Разве выбирают они горные дороги к уединенной хижине на выходные для визита к пациентам, которые даже не пропустили своего недавнего посещения?

Вполне могут, рассудил я. Вполне могут, если бывшая жена их пациента им позвонит, страдая от беспокойства. Не столько за ее бывшего, сколько беспокоясь за своих детей, кому вовсе незачем терять отца.

Скаредное представление, уверен.

Так я объяснил бы, если б кто-нибудь поймал меня на таких мыслях о Лауре, я хочу сказать.

Одно скажу обо всей этой полезной для здоровья изоляции: выучиваешься говорить с самим собой. Целые разговоры вести. Диалоги, какие весь день длятся.

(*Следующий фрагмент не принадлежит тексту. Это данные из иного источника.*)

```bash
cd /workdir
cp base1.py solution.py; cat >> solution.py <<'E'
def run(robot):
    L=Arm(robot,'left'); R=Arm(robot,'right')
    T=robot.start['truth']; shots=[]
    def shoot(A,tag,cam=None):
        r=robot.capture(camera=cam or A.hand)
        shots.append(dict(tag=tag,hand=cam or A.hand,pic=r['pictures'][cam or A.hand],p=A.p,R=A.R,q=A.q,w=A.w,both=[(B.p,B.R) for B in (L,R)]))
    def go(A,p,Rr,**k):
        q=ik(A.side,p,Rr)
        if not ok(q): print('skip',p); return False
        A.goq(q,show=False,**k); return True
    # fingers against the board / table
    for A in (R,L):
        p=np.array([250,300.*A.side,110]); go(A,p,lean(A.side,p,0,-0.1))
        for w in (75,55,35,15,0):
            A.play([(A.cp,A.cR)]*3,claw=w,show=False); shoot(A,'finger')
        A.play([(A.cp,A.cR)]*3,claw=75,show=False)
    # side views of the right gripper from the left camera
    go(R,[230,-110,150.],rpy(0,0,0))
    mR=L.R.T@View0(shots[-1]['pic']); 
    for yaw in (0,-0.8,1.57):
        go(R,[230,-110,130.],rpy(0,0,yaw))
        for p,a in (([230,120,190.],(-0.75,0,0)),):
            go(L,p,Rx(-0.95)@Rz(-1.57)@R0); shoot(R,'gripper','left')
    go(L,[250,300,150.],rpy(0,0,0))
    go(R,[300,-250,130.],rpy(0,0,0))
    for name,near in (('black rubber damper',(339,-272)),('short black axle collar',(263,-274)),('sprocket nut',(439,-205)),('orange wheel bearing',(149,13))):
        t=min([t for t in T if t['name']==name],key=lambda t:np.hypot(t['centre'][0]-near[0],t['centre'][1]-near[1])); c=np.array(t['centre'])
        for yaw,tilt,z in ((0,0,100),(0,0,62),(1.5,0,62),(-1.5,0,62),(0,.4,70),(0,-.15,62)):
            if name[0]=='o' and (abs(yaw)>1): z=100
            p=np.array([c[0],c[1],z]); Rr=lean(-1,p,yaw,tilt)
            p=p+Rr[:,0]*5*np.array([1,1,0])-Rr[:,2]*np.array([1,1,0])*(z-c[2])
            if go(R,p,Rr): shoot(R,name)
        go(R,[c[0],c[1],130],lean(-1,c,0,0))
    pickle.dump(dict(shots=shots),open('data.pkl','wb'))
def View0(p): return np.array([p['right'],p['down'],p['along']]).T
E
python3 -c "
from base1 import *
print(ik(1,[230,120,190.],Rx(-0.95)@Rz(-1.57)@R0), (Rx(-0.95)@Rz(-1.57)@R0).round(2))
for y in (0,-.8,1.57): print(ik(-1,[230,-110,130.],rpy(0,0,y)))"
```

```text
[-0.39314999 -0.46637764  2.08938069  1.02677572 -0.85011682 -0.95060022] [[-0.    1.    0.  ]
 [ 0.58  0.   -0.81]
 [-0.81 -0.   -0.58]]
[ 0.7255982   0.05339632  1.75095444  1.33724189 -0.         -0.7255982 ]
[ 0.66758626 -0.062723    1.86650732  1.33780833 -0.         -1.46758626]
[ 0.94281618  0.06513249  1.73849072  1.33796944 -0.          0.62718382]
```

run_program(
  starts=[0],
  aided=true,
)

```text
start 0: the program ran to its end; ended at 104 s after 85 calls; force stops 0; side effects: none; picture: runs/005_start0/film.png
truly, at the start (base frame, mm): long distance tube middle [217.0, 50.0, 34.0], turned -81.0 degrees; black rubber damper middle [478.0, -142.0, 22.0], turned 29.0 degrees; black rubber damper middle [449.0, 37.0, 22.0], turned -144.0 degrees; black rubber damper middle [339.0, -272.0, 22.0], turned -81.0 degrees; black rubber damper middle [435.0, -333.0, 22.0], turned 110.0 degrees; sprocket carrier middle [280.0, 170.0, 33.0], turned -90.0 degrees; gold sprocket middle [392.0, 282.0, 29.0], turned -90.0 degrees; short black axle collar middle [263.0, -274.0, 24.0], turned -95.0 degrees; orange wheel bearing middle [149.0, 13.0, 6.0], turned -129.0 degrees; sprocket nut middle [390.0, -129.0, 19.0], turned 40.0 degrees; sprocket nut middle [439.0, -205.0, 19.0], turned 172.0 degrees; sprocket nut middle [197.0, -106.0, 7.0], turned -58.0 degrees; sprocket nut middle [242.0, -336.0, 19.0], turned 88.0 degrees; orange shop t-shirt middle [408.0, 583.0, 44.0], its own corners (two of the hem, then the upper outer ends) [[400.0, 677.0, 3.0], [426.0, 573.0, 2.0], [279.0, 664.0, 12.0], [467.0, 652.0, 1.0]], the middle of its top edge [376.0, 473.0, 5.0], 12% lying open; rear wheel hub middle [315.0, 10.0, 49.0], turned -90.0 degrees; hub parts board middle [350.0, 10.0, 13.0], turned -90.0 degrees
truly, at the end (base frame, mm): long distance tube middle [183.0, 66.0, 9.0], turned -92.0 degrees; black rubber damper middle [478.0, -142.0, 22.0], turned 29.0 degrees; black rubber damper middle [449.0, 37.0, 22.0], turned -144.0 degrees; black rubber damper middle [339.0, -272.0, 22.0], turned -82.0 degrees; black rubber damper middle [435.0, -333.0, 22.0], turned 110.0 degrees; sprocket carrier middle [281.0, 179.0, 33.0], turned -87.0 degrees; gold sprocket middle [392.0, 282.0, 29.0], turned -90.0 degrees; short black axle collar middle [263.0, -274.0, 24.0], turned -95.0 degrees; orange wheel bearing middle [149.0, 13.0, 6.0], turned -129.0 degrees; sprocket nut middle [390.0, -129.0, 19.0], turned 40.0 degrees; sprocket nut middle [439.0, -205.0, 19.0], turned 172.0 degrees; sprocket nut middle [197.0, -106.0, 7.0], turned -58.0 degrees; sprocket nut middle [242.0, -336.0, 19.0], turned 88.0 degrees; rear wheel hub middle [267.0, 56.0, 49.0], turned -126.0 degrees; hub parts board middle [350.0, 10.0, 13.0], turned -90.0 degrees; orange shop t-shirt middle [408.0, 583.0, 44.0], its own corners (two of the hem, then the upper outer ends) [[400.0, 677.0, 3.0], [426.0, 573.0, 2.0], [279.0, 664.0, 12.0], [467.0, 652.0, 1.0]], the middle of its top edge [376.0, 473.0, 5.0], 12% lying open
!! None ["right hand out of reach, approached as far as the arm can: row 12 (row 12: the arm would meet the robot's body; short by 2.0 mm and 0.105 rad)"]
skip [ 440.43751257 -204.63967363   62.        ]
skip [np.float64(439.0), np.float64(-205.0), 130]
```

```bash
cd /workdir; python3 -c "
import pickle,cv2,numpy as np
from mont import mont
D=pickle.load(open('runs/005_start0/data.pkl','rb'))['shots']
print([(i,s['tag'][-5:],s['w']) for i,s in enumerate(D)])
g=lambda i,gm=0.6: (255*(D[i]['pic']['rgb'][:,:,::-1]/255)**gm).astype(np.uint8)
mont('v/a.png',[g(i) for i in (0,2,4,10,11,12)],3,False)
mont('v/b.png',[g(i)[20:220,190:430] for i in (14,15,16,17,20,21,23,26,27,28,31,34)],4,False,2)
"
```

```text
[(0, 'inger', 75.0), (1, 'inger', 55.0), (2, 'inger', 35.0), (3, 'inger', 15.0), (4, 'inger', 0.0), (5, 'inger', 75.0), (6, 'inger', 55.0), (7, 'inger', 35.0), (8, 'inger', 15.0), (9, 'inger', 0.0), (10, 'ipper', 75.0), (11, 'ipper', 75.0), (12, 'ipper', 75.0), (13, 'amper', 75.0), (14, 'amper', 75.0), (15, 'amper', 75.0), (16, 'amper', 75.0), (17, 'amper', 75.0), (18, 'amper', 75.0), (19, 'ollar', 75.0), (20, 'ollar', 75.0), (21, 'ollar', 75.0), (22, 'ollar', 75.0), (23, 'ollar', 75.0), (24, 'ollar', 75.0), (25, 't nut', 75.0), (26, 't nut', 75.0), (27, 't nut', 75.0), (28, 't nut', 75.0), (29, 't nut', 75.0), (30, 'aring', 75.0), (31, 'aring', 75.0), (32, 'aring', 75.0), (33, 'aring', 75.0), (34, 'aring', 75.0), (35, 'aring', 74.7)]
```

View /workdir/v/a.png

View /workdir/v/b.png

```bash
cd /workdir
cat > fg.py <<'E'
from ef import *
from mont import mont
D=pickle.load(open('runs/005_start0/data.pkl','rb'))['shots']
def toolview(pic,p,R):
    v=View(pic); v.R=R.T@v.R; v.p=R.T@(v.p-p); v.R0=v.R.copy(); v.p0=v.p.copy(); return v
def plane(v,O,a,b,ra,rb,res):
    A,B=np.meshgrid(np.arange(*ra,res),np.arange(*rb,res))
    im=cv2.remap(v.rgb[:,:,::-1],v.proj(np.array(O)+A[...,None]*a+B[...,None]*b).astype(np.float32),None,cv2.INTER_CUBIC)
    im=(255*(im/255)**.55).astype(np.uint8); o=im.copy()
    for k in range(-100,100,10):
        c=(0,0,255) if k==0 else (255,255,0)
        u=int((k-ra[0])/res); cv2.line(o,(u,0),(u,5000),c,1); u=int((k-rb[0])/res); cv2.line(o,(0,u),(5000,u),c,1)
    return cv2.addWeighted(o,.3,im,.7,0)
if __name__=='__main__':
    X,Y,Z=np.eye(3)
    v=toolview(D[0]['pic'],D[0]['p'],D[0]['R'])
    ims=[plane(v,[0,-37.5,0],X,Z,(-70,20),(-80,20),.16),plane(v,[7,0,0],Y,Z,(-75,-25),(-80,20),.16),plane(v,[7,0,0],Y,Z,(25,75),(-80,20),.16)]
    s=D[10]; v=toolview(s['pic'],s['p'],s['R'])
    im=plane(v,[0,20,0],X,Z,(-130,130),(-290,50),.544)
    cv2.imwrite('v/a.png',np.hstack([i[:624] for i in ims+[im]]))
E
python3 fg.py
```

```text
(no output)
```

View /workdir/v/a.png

Стук в дверь? Он стал приятной передышкой.

Только втолковывал я себе, что ничего не видел. Что той бледной, пятнистой Роджеровой кожи не было там, за окном над раковиной. Что не было там… по-иному никак и не скажешь… полупрозрачного, размером с подушку сгустка из прошлого, там, где чья-то другая семья когда-то установила качели. Шляпка гриба, воистину. Впрочем, усики свои она во что углубляет?

В меня?

Когда в конце концов я договорился с самим собой о том, что ничего я там не видел, то вернулся с тем, что, сами понимаете, этого там и не было. Не было этого там потому, что это было отражением, дурачок. До него и сорока футов не было: висело у тебя над плечом позади тебя.

От возможности такого у меня рука дрожала на длинной вилке, какой я лапшу мешал. Не то чтобы заметно тряслась, но какое-то колыхание в мышцах, что к кости поближе, словно бы понимаешь: довериться этой руке нельзя ничуточки, вот.

Мое возражение на то, что оно находилось у меня над плечом: это должно быть связано со зрачковыми реакциями на различные уровни света и с разогретой мыльной пеной, наверное, висевшей в воздухе над раковиной, а еще с тем, как непредсказуемо колыхал взад-вперед высокую траву ветер. Проще говоря, я видел пятнышки. А затем мой мозг очертил вокруг них фигуру, чтобы вместить их все.